The hand sifting through his hair stills. “…No, I suppose he didn’t.”
They sit quietly for a long time after that, stewing in aching memories and painful regrets.
Later, in the solitude of his room, he sits in the dark and stares at their team picture. He hasn’t yet put it into a frame and so the photo crumples slightly under his forceful grip. When he realises what he is doing, he loosens his hand and flattens his fingers over it to smooth out the creases.

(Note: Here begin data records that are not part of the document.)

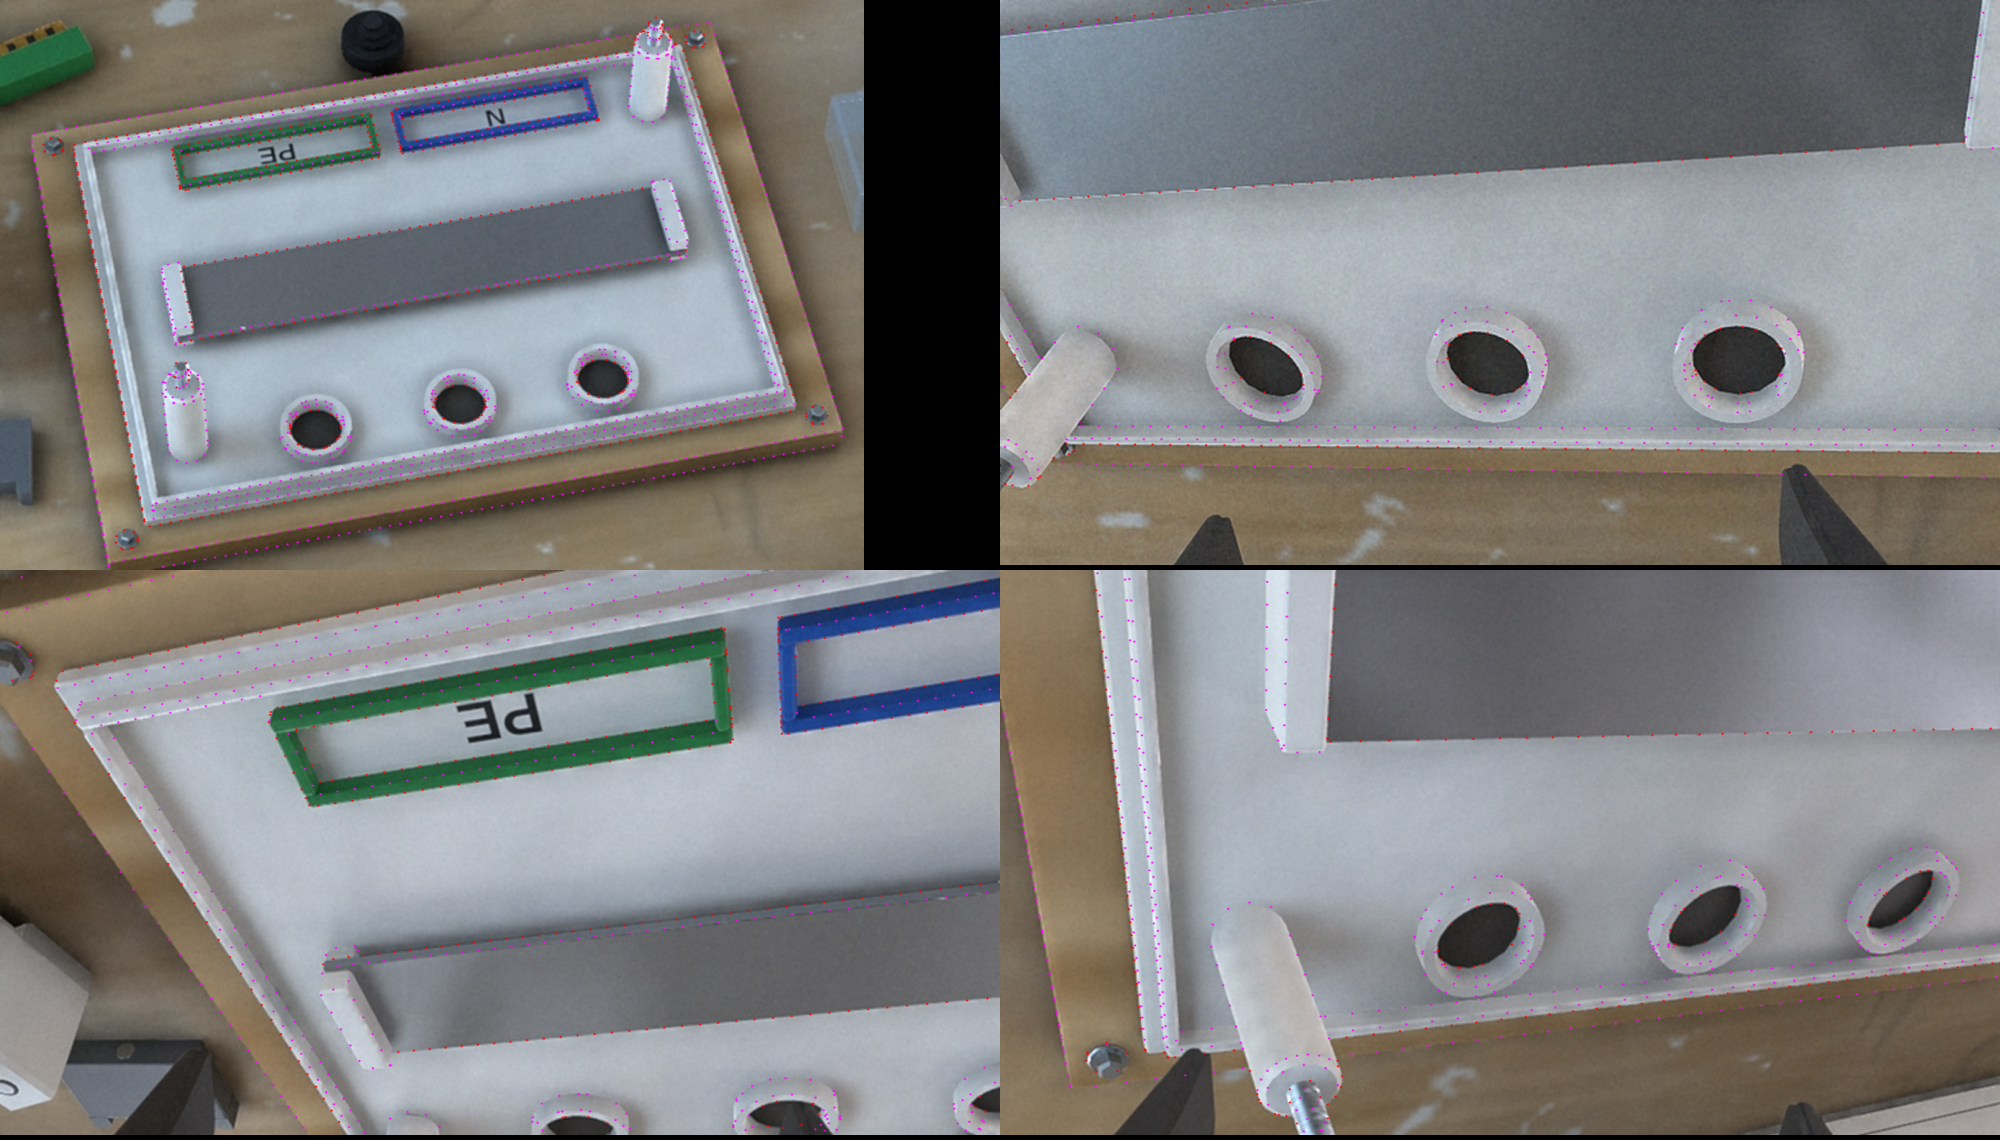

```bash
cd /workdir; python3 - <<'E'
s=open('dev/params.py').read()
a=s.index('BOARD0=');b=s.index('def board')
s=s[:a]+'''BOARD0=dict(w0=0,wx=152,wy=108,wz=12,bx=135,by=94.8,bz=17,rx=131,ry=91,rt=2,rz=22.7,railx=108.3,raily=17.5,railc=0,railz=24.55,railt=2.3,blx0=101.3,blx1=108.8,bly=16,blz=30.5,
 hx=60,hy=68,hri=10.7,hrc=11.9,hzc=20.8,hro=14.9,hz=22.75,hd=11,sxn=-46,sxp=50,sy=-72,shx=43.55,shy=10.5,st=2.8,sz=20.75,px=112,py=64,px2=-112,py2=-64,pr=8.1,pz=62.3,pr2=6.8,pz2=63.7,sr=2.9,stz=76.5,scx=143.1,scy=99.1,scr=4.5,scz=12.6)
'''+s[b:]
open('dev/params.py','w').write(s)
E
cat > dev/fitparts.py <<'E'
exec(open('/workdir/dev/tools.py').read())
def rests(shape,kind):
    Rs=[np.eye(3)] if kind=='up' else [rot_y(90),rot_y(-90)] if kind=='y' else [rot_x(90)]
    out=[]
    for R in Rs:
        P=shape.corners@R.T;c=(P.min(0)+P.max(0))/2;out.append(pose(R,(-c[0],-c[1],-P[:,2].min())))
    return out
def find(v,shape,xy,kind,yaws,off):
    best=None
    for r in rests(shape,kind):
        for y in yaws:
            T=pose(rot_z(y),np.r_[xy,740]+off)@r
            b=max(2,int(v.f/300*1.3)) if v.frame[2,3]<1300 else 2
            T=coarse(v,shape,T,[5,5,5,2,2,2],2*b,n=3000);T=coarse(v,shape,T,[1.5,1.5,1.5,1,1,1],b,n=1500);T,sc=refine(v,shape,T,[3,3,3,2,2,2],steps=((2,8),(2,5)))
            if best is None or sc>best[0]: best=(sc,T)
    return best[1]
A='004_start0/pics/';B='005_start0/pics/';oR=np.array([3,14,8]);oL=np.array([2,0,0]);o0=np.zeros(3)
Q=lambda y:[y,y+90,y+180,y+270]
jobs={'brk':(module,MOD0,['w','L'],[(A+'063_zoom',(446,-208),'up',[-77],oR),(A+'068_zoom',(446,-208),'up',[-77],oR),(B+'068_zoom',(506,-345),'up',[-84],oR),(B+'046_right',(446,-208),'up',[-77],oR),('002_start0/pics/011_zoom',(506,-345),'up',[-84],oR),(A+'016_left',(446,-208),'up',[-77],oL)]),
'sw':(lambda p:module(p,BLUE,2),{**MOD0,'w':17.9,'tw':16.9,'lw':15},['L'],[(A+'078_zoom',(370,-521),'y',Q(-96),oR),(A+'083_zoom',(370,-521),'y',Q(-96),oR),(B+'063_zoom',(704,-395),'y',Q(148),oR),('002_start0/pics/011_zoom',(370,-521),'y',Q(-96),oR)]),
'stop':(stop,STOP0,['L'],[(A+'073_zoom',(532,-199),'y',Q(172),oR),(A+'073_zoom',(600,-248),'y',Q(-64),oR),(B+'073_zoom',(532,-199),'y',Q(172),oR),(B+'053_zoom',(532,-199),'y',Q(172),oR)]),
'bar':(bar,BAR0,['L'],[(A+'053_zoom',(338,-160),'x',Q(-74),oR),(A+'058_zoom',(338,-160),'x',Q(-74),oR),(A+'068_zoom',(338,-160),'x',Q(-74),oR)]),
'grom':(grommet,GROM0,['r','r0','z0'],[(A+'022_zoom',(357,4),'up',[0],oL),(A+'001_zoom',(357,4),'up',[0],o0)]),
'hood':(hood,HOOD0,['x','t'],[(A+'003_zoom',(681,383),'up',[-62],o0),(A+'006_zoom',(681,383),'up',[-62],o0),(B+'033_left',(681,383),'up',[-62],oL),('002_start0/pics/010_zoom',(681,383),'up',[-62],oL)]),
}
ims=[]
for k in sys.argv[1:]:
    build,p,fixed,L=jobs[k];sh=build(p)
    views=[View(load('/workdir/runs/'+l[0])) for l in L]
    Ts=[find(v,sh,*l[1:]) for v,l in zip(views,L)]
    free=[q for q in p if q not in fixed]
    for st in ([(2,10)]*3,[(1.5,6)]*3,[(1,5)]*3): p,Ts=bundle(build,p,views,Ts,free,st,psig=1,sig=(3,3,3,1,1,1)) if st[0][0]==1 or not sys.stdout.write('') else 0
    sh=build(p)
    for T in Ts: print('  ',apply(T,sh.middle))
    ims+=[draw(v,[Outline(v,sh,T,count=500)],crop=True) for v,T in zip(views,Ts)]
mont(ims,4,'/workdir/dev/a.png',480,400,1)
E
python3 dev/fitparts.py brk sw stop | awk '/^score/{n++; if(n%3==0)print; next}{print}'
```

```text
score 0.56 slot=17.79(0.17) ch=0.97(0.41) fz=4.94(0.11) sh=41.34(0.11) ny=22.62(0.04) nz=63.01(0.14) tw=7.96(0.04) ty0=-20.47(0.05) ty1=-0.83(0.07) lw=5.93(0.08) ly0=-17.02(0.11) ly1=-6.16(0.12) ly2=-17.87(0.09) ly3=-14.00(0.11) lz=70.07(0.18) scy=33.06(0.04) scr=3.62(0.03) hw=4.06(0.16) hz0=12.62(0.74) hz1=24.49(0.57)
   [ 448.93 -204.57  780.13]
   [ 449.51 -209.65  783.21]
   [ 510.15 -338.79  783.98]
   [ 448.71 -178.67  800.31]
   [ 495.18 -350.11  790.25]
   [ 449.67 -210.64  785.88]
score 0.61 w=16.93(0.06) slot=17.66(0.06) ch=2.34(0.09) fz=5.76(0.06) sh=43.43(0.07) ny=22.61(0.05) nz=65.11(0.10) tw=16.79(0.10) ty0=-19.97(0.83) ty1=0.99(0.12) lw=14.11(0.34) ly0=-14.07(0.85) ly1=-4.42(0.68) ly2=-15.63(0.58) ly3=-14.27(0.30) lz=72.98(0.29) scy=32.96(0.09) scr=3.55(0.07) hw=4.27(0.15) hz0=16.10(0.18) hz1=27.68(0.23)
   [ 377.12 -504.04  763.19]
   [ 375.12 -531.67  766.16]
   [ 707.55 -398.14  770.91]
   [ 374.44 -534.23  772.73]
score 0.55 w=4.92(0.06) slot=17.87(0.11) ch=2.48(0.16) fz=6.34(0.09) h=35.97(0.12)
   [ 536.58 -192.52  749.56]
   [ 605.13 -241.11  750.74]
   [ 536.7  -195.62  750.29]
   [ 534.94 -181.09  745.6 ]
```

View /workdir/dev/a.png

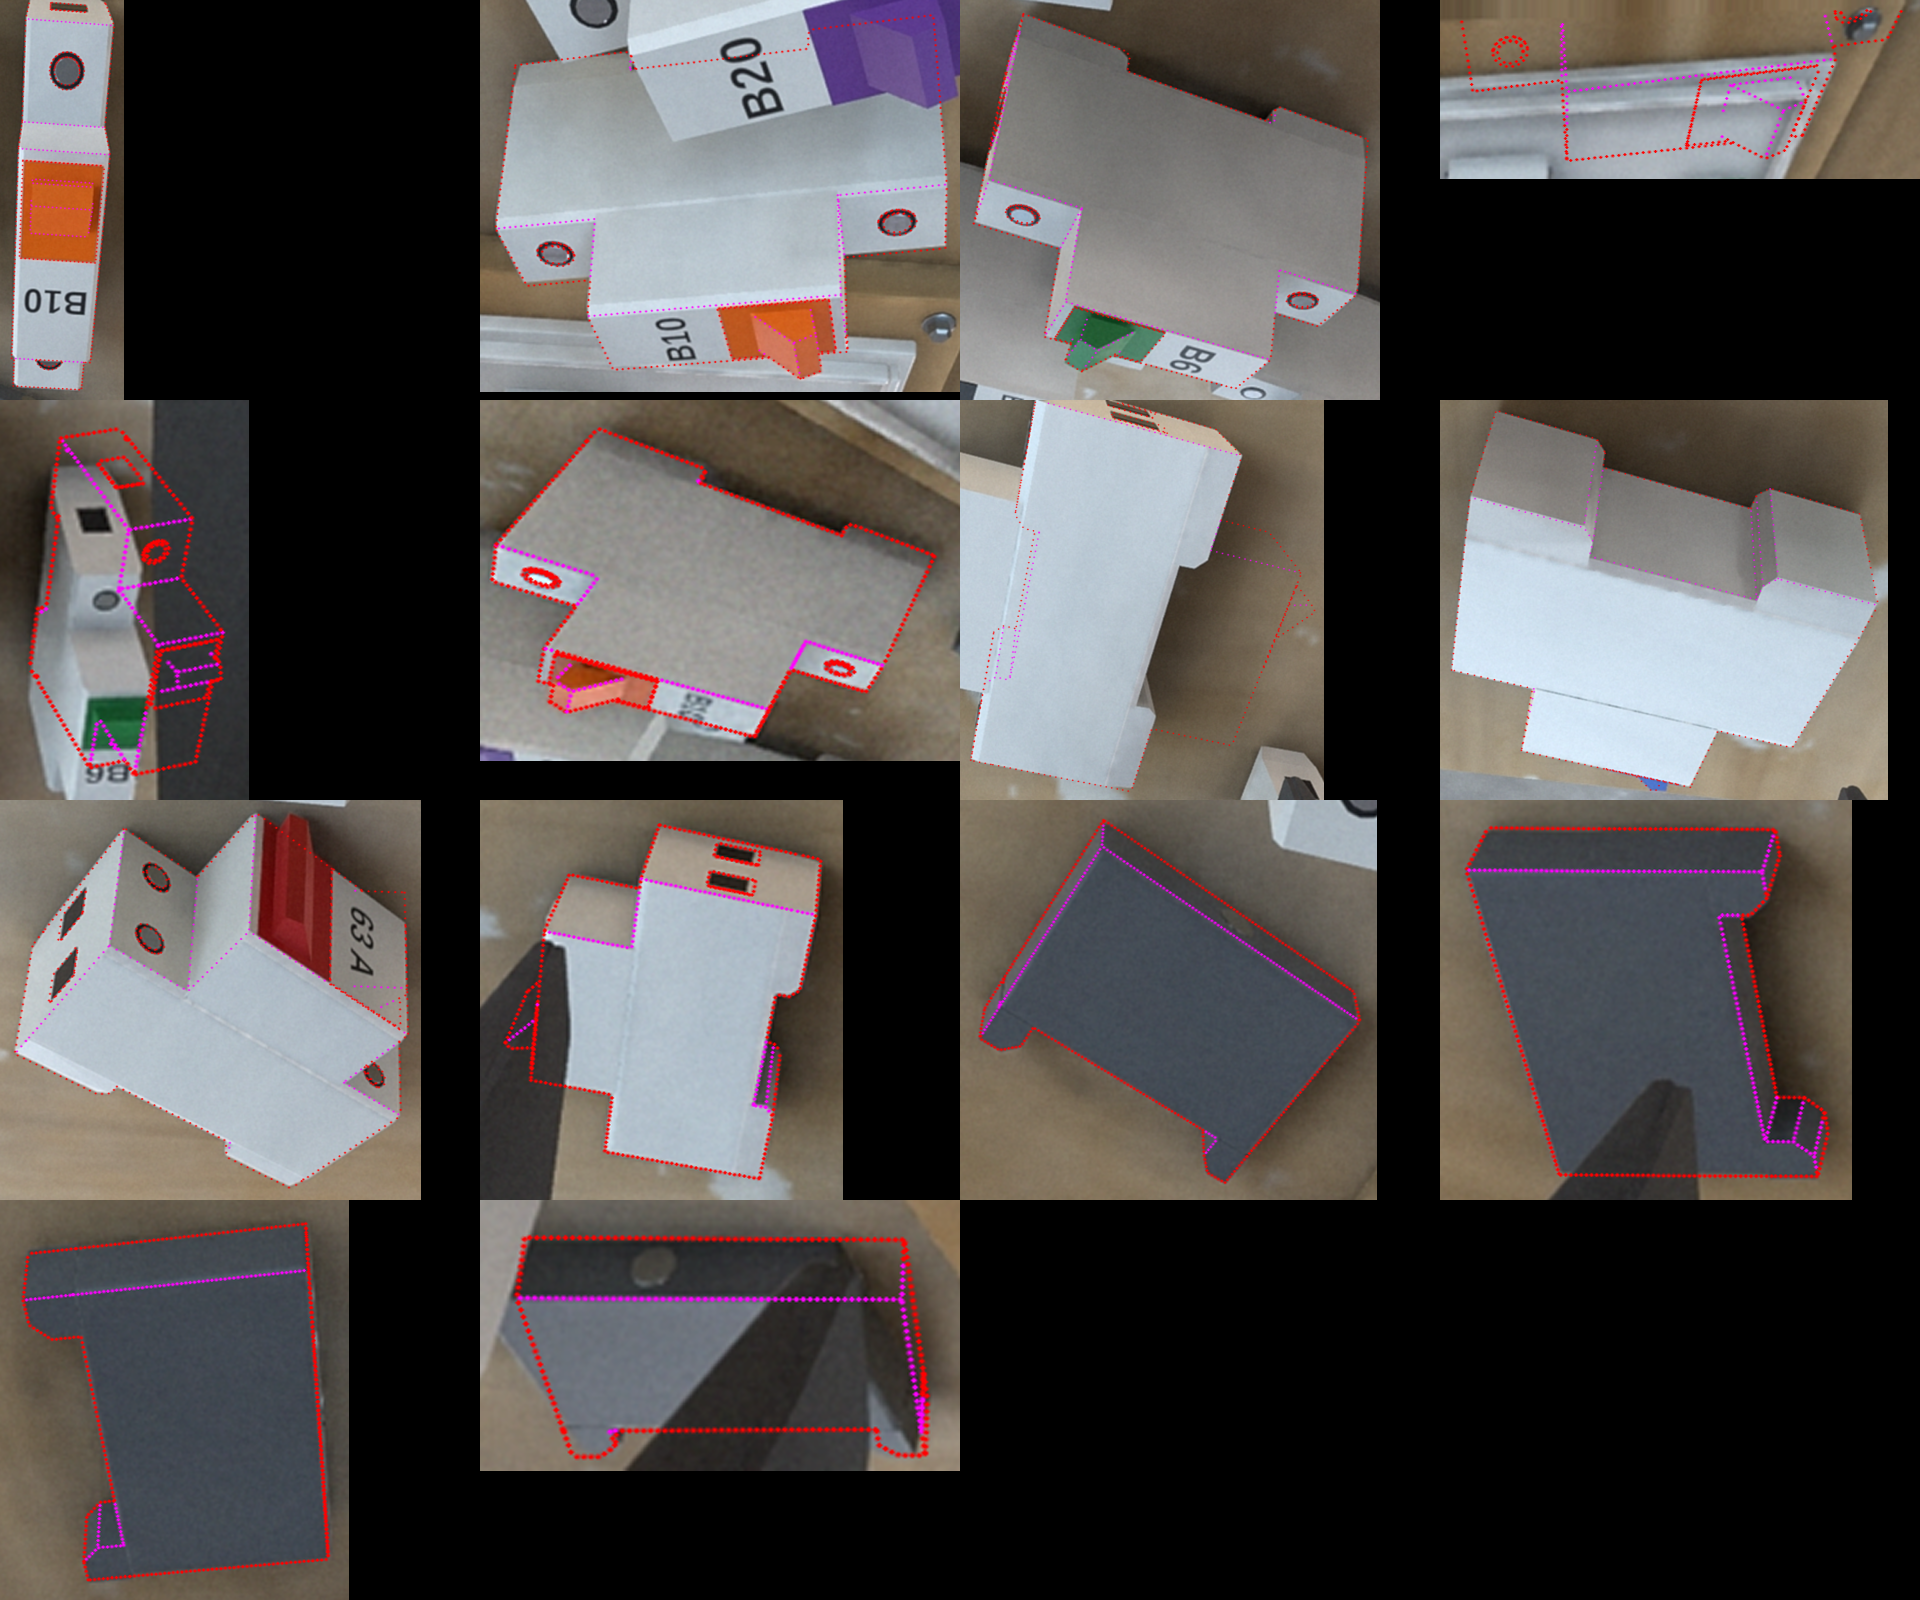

Sasuke sits and wonders if there are other sinners out there, just as damned as he is, who have been granted such forgiveness. He wonders if there is a life where he may deserve his team.
You saved me, he thinks as his eyes drift over those three faces, completely bypassing his own, as if it were a ghost he did not wish to see for fear of a great shock. You saved me. You cared enough about me to bring me back.
I love you, Sasuke thinks, wants to say. I love you. I love you.
Don’t ever leave me. You brought me back. You’re stuck with me now.
He wishes he could pull the words from his stomach and untie them from around his heart to wrap them around his team. But he has never found it easy, baring his heart.
But it’s fine, he finds, even if he doesn’t say the words. They know how to read his eyes, his gestures, his silences. They have opened him, learnt him, memorised him like he was their favourite childhood storybook.
I love you , he wants to cry.
When he used to water the flowers at his parents’ graves as a child, he would sometimes imagine that the water could bring them back to life, like the sun and the rain does for the plants. They would climb out of the ground, mud underneath their fingernails, and find him there with his hand clutching the watering can like a lifeline.
“ My precious boy ,” they would say to him, kneeling in front of his small body and holding him close to their chests. “ You’ve saved us. Thank you. We love you .”
And Sasuke would close his eyes and listen to their heartbeats, strong and powerful and alive, and he would dig his face deeper into their chests until the pounding rhythm became a dent in his cheek.
Today, his sorrow is not so bone-deep and sore, so he approaches his clan, bravery and hesitation nipping at his feet.
The flowers he planted as a boy are gone. Fresh ones have replaced them. His heart clenches clenches clenches as if squeezing all the love stored in there out into his bloodstream and through his veins, like warm honey, dripping from his eyes as tears.
Sasuke is twenty-two years old and he cannot bring back his family. But it’s okay. He’s grown himself a new one, while they have nurtured his buried.